胡太后絮叨一句,“要是文康有女兒,倒是現成的好姻緣。”
穆元帝笑,“是啊。”
胡太后繼續掰著手指數帝都閨秀,“永毅侯家的玉娘今年十三,年紀有些小,性子就活潑些。晉寧侯府王家姑娘年紀正當,親事已經定了,倒是永定侯崔家的姑娘,十五歲,臘月及笄,端莊大方。這些姑娘們哀家看的時候,叫了趙貴妃謝貴妃一併幫著掌掌眼,省得落下好的。”
穆元帝微微點頭,並沒急著下論斷。
朝中事情多,且又趕在節下,中秋之後又重陽,吃過重陽酒,剛進十月,西寧關八百里加急就送來了使團的訊息。
胡太后直唸佛,同謝貴妃宜安公主道,“果然法師的卦再不錯的,這不,剛立冬,就得了信兒。”
不要說謝貴妃宜安公主這有親人在使團裡頭的,餘者趙貴妃、寧榮大長公主、文康長公主等一樣高興,畢竟沒人盼著使團出事的。
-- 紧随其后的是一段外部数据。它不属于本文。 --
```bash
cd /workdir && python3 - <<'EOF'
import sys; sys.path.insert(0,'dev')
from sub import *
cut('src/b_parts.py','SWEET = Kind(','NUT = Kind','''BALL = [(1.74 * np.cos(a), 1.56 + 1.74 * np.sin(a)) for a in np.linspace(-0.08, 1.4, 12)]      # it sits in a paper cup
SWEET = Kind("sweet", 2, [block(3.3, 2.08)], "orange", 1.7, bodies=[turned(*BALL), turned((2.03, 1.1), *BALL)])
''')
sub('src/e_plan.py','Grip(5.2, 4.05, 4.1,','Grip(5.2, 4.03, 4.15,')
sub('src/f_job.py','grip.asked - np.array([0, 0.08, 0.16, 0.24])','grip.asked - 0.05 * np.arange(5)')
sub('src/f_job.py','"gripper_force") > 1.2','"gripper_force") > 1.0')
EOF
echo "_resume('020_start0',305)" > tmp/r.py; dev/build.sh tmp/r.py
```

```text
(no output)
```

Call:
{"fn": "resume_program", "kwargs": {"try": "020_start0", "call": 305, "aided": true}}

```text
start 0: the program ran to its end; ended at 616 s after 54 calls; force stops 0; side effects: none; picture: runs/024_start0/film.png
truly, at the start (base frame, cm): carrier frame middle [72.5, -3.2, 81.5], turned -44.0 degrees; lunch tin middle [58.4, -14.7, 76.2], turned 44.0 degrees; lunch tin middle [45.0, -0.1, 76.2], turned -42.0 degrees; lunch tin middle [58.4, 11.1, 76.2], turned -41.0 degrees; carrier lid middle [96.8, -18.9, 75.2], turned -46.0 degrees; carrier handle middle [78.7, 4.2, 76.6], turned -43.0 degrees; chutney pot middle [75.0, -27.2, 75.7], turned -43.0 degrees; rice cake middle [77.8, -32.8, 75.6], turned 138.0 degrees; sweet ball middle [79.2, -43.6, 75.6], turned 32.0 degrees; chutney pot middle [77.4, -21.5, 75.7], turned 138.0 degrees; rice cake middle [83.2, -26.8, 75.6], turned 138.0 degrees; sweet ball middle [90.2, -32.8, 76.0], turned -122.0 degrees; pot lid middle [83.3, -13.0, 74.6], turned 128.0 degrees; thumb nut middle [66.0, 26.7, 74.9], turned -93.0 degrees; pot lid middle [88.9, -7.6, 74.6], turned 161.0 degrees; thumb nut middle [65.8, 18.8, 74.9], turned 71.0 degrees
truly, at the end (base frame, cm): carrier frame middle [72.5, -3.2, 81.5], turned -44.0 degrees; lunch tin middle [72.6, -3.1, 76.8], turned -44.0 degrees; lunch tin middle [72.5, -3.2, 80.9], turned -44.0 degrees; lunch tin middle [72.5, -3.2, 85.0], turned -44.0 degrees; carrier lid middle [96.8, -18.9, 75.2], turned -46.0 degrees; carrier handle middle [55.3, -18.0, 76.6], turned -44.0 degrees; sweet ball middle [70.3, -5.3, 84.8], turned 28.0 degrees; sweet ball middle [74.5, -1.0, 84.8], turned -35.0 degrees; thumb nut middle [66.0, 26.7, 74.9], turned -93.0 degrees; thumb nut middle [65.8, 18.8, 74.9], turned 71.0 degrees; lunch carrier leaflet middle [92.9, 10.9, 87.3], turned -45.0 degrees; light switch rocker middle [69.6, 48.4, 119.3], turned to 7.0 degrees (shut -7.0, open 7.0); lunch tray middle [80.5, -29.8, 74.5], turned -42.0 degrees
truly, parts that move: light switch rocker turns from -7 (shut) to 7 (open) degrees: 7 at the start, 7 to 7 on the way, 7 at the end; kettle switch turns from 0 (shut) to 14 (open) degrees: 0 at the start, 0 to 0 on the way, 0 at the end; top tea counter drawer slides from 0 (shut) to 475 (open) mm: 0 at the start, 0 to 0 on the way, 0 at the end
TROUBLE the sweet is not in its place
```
慈安宮一派喜氣洋洋,寧榮大長公主笑,“還是娘娘的籤解的最準,冬至冬至,這不,一立冬可不就至了。”
胡太后笑得歡暢,難得謙虛一回,“哀家也不會解,就隨口一說,怕是趕了個巧。”
寧榮大長公主拊掌而笑,“隨口一說,便道破天機,也就娘娘的金口玉言,擱別人哪,是斷斷不能的。”
胡太后給寧榮大長公主哄的樂開花,笑成一條線的眼睛,溢位滿滿自得。
不要說後宮,整個朝廷得知使團平安進入西寧關後都念了聲佛。穆元帝召蘇相在御書房說了半日的話,謝尚書回府後也是一派爽郎歡慶,謝太太喜極而泣,一面擦眼淚一面道,“總算回來了。”
謝尚書笑,“真個婦人心腸,出去辦差,有突發事件才正常,哪裡就能說倆月就倆月,說仨月就仨月的。當年漢武帝時張騫使西域諸國,走前估計也說兩三年就回來,結果十四年才回歸大漢。那是何等艱辛,方有張騫留芳青史。”此次使團雖耽擱足有大半年,但即將帶回來的,肯定不是尋常訊息。再一想當初謝莫如說的“非有危事,無以顯宏才”,真乃天下至理。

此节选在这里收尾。